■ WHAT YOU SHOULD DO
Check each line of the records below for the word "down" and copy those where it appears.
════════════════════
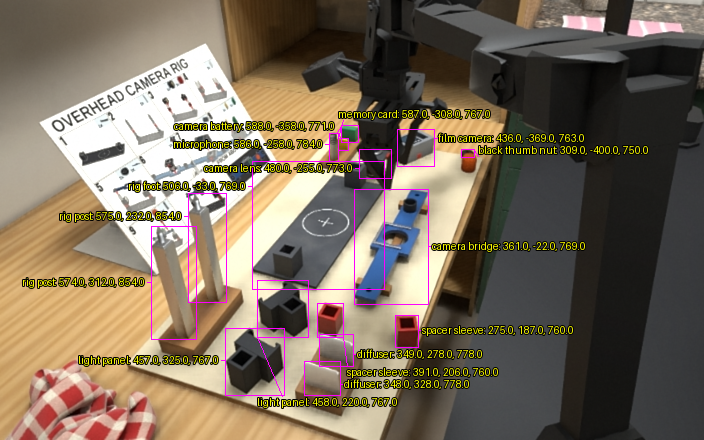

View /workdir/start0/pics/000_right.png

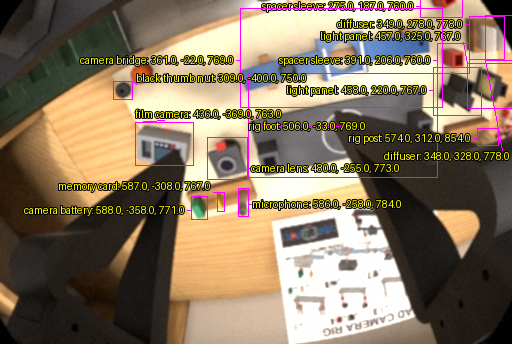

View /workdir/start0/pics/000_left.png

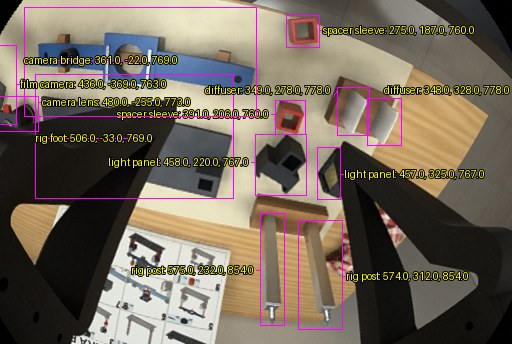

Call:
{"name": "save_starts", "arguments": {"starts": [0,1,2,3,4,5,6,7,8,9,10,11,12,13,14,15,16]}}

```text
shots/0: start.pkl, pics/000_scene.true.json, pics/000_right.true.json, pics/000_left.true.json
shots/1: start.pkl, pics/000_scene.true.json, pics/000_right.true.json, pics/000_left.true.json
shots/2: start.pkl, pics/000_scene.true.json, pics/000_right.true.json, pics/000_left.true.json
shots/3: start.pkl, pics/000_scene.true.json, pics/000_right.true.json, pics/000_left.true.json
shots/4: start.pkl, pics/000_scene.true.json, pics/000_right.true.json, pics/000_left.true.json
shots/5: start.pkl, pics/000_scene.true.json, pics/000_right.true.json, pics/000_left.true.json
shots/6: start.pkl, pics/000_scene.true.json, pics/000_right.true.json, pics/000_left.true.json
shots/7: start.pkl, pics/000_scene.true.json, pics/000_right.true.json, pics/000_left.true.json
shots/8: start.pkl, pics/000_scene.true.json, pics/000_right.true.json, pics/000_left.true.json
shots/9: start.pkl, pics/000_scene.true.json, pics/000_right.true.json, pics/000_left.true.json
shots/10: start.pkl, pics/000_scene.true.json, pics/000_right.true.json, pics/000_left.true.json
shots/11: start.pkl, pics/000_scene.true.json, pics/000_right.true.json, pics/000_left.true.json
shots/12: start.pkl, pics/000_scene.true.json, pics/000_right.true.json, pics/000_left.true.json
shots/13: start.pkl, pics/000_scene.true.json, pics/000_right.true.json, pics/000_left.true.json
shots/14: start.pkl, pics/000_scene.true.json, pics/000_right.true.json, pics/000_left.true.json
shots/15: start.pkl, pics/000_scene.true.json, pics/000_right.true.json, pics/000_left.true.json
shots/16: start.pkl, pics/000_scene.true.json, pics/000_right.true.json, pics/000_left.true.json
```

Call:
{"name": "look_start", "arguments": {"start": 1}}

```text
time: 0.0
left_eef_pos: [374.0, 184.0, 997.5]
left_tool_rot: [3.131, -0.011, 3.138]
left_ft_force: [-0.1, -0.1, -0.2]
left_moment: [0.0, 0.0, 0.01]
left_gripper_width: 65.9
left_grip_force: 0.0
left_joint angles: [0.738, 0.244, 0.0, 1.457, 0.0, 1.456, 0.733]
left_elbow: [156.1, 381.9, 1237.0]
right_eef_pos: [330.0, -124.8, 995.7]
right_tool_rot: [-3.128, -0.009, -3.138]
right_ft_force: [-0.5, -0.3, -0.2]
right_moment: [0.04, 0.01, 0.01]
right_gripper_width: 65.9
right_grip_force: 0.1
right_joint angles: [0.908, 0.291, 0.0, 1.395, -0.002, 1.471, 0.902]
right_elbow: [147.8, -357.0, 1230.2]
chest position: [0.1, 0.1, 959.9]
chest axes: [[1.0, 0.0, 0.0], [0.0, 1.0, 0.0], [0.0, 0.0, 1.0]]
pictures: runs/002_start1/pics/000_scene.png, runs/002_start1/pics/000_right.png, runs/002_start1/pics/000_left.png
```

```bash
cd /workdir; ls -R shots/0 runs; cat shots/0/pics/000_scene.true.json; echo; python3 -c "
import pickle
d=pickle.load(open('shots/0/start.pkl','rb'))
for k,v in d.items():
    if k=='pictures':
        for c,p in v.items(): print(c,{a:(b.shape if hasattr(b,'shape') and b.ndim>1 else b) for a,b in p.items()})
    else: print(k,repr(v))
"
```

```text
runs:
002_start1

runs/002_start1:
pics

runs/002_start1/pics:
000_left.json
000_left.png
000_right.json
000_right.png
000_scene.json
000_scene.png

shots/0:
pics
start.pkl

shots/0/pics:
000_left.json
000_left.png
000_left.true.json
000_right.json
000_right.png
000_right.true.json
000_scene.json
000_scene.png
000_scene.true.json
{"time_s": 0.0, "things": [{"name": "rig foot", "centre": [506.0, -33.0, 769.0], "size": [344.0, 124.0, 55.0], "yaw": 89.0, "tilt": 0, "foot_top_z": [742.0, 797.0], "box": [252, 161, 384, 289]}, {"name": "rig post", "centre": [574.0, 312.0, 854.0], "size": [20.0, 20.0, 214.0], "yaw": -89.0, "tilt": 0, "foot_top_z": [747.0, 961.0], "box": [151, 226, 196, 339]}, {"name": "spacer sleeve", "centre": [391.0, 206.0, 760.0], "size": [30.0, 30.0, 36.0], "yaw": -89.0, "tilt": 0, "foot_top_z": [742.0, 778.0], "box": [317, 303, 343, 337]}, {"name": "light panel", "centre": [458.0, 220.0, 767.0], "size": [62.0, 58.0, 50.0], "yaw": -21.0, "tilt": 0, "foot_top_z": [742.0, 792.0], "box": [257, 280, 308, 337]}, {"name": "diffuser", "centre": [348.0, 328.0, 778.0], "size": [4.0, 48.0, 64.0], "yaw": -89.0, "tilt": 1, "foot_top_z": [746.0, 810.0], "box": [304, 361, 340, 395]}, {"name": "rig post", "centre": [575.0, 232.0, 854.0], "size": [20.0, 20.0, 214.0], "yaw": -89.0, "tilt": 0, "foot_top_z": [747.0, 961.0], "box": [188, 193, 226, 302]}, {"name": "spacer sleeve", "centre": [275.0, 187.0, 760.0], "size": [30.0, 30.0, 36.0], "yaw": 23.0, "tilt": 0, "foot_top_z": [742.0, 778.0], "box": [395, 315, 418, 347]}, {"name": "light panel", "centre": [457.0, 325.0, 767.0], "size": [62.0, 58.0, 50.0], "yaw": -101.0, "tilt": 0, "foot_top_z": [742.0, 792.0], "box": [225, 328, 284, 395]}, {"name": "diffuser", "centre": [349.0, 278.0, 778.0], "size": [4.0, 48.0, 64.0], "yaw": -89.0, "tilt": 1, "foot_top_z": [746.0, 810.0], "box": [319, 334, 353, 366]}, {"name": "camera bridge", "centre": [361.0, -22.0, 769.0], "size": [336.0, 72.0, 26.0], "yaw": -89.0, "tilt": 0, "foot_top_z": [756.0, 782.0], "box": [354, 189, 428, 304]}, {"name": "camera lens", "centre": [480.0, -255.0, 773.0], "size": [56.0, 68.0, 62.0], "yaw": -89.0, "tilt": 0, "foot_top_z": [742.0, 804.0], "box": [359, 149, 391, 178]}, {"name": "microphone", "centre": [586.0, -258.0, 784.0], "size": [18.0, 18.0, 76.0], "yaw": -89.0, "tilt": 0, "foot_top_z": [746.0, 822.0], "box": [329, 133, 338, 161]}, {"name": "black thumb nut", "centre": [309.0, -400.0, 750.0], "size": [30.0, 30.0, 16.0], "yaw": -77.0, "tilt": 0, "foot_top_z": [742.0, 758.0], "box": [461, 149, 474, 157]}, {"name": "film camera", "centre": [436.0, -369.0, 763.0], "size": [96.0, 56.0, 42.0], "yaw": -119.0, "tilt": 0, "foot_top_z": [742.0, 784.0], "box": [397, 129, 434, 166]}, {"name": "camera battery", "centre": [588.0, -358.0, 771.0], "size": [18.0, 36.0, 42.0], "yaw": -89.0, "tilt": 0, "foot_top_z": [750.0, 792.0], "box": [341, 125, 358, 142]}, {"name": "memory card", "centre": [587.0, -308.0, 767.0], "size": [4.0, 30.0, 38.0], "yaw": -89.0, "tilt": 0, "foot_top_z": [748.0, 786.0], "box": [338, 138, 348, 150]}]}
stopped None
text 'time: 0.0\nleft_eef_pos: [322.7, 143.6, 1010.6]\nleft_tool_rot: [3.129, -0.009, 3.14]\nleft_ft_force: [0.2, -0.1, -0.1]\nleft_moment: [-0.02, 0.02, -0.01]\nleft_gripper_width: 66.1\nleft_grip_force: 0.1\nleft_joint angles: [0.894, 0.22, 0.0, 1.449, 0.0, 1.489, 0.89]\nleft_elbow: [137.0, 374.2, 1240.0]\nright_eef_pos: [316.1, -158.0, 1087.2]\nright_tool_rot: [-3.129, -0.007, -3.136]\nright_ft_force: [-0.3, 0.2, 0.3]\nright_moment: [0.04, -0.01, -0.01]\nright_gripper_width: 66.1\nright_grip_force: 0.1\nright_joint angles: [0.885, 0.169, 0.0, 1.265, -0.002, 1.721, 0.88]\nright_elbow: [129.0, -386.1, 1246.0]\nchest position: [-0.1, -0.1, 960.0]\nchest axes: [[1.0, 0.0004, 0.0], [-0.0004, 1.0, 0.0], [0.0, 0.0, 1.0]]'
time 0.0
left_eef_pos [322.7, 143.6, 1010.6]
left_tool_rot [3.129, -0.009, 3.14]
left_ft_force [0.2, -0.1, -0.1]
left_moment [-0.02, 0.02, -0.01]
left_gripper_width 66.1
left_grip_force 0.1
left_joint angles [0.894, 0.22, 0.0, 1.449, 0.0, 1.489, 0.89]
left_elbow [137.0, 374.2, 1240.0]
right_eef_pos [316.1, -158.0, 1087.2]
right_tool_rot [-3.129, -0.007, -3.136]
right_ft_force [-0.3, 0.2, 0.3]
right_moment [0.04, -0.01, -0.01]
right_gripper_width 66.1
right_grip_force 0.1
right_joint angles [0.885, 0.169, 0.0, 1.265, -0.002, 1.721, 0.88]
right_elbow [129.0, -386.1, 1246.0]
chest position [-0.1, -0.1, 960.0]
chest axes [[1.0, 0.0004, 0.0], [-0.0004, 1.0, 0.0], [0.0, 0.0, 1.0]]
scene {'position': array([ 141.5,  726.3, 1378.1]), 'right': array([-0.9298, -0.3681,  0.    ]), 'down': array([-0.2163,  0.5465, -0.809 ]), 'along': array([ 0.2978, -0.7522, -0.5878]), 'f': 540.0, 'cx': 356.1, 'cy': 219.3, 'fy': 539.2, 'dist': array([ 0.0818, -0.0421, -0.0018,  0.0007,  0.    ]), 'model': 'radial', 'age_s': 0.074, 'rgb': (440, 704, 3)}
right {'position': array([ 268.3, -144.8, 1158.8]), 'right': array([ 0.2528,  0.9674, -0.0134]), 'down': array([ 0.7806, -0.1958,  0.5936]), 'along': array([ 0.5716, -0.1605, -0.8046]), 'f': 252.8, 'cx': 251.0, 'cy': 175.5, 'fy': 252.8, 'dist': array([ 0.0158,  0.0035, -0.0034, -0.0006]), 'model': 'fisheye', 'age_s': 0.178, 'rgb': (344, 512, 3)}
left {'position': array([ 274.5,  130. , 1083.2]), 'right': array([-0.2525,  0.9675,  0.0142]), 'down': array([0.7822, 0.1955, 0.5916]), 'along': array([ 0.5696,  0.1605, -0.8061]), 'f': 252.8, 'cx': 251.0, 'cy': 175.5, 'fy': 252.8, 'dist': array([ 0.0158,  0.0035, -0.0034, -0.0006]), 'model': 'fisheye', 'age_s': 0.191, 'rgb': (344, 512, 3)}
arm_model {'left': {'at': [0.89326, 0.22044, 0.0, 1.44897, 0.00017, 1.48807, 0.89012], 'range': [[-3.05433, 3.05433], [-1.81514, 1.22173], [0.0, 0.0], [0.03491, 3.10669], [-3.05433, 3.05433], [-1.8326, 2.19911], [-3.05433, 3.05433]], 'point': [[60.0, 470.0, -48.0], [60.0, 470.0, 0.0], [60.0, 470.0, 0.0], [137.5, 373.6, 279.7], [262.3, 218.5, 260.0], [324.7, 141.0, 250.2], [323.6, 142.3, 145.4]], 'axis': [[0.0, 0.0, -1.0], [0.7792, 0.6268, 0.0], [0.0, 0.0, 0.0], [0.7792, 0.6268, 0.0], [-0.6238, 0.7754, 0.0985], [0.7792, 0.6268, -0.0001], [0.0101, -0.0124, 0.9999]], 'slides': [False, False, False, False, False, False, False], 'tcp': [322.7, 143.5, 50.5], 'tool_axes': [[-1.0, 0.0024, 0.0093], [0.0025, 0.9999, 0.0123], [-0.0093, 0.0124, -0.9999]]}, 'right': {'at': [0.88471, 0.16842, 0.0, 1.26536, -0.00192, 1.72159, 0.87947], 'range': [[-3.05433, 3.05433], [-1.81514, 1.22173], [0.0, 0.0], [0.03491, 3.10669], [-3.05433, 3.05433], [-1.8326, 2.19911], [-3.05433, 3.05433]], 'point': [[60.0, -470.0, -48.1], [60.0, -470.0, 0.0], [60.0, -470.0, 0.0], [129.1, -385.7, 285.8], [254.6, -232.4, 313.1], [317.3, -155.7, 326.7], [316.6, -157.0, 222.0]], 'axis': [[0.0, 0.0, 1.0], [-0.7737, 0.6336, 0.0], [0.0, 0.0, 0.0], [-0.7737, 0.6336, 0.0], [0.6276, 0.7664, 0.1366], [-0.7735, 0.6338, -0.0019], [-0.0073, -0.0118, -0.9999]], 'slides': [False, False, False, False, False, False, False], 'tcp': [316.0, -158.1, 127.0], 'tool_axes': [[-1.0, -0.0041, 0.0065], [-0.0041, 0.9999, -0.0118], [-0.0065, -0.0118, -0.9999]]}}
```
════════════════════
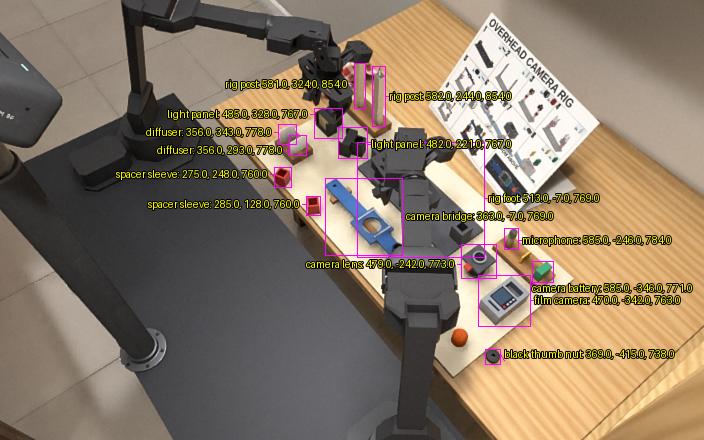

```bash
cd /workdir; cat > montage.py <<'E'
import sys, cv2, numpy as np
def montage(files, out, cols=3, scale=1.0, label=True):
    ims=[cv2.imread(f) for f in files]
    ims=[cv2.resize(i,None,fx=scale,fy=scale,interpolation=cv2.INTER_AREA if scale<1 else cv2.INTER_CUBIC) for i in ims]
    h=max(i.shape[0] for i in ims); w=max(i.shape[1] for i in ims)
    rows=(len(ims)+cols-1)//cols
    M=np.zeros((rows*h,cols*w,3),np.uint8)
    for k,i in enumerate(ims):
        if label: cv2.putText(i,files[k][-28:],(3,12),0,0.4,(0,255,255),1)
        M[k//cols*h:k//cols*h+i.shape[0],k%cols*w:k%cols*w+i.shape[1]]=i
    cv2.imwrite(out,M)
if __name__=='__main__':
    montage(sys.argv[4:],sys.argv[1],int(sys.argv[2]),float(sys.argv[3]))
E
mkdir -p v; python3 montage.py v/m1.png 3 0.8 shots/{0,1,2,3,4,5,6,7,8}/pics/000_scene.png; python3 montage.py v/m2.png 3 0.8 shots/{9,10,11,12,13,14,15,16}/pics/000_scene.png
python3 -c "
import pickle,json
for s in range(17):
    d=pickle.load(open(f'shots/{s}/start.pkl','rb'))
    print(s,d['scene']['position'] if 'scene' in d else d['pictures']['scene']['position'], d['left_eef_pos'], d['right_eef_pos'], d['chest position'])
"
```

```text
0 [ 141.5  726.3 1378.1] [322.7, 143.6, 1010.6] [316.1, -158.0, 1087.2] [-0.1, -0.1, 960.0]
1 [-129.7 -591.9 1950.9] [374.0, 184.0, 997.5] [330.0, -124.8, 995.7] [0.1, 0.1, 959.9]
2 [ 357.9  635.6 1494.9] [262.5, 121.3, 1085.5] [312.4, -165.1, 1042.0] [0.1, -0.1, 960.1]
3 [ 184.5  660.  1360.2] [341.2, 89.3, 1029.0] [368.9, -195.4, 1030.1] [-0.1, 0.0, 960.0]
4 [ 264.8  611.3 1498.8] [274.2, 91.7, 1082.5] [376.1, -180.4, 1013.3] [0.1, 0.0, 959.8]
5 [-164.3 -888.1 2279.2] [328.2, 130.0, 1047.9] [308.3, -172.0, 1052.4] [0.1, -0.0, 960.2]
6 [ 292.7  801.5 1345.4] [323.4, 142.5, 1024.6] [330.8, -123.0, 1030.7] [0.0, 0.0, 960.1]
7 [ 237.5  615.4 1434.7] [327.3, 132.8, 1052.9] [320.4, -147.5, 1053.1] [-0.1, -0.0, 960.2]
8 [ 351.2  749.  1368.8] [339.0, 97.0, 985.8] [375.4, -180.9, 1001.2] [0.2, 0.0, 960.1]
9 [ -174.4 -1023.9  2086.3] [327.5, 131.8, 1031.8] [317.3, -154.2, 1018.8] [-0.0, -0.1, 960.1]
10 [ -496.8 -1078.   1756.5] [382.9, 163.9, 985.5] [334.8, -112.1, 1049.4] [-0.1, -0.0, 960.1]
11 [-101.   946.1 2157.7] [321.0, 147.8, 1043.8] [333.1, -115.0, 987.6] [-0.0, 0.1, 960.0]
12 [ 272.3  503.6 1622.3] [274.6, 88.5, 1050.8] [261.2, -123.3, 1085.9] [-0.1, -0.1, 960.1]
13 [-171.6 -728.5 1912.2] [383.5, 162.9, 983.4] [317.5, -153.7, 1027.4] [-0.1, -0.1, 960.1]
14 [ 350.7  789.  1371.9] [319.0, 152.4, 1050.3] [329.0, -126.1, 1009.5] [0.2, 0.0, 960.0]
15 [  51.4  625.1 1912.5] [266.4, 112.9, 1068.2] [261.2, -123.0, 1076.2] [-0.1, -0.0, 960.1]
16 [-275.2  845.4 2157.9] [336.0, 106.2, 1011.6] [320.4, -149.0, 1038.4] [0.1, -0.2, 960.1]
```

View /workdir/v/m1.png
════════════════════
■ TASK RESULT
scene {'position': array([ 141.5,  726.3, 1378.1]), 'right': array([-0.9298, -0.3681,  0.    ]), 'down': array([-0.2163,  0.5465, -0.809 ]), 'along': array([ 0.2978, -0.7522, -0.5878]), 'f': 540.0, 'cx': 356.1, 'cy': 219.3, 'fy': 539.2, 'dist': array([ 0.0818, -0.0421, -0.0018,  0.0007,  0.    ]), 'model': 'radial', 'age_s': 0.074, 'rgb': (440, 704, 3)}
right {'position': array([ 268.3, -144.8, 1158.8]), 'right': array([ 0.2528,  0.9674, -0.0134]), 'down': array([ 0.7806, -0.1958,  0.5936]), 'along': array([ 0.5716, -0.1605, -0.8046]), 'f': 252.8, 'cx': 251.0, 'cy': 175.5, 'fy': 252.8, 'dist': array([ 0.0158,  0.0035, -0.0034, -0.0006]), 'model': 'fisheye', 'age_s': 0.178, 'rgb': (344, 512, 3)}
left {'position': array([ 274.5,  130. , 1083.2]), 'right': array([-0.2525,  0.9675,  0.0142]), 'down': array([0.7822, 0.1955, 0.5916]), 'along': array([ 0.5696,  0.1605, -0.8061]), 'f': 252.8, 'cx': 251.0, 'cy': 175.5, 'fy': 252.8, 'dist': array([ 0.0158,  0.0035, -0.0034, -0.0006]), 'model': 'fisheye', 'age_s': 0.191, 'rgb': (344, 512, 3)}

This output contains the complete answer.